No, they demanded payment exclusively in real products. Machine tools, equipment, high-tech goods – everything that had tangible value and contributed to real, not virtual, development. It was an economic dead end. Even the introduction of prohibitive duties, quotas, and moratoriums did not help. The communists continued, in essence, barter, demonstrating a complete, humiliating disregard for the very foundation of their power – money – for financial magnates. Their economy existed by other laws, incomprehensible to stockbrokers, and this nullified all instruments of economic pressure, exposing the fragility and artificiality of a system built on loans and empty promises.

The panic of the elite was not shared by their electorate. They were content. Even public discontent decreased, and the power of politicians strengthened. Having gained access to cheap and good food, purchased in the Union, the inhabitants of the Citadel began to spend more credits on other goods. This stimulated industry, but for the most part, businesses could not take advantage of the opportunity, which again led to a radical solution to the problem.

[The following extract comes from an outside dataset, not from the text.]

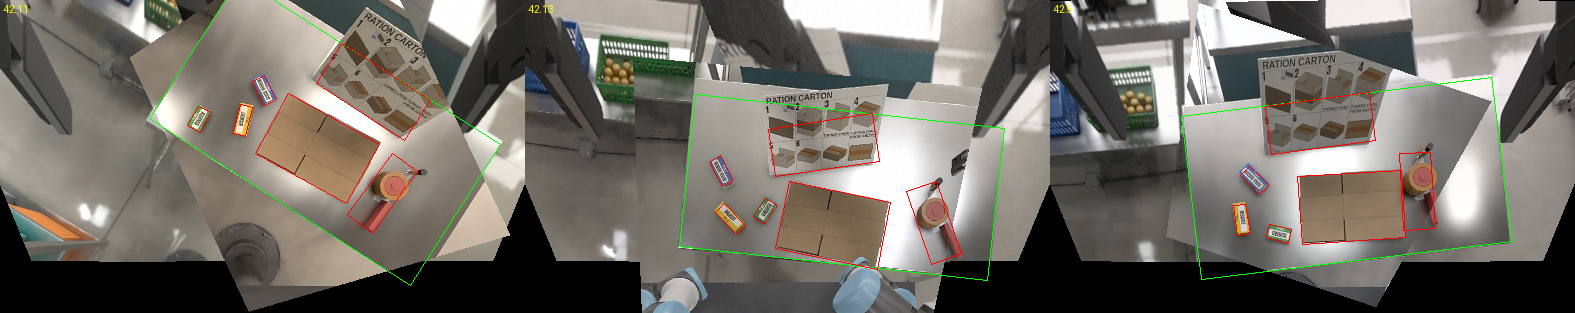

Now it was almost imperceptible, but in about two hundred years, the economy of Space would choke. By starting to pump credits into the military industry, they managed to stabilize the situation to survive until the moment when it would be possible to crush the new player with one blow, without harming themselves…

Another six months passed. Four dozen "Pioneer"-class stations were redeployed to Pandora. The USSR accelerated the development of the border sector, creating outpost systems for which these stations were created. Pandora, as originally conceived, was to become the capital of the new sector, while simultaneously becoming an industrial center, hiding the Union's secret activities in this region of the galaxy from prying eyes, and securing the border. A powerful defensive hub was to become an insurmountable barrier for large pirate gangs, who were already eyeing the Union's worlds, even after the punitive operation, and the stations would serve as excellent staging bases for the fleet to suppress raids by small groups.

A "Pioneer"-type station. It serves as both an outpost and a small warp gate. Sturdy, reliable, autonomous, and foolproof, like a Kalashnikov rifle.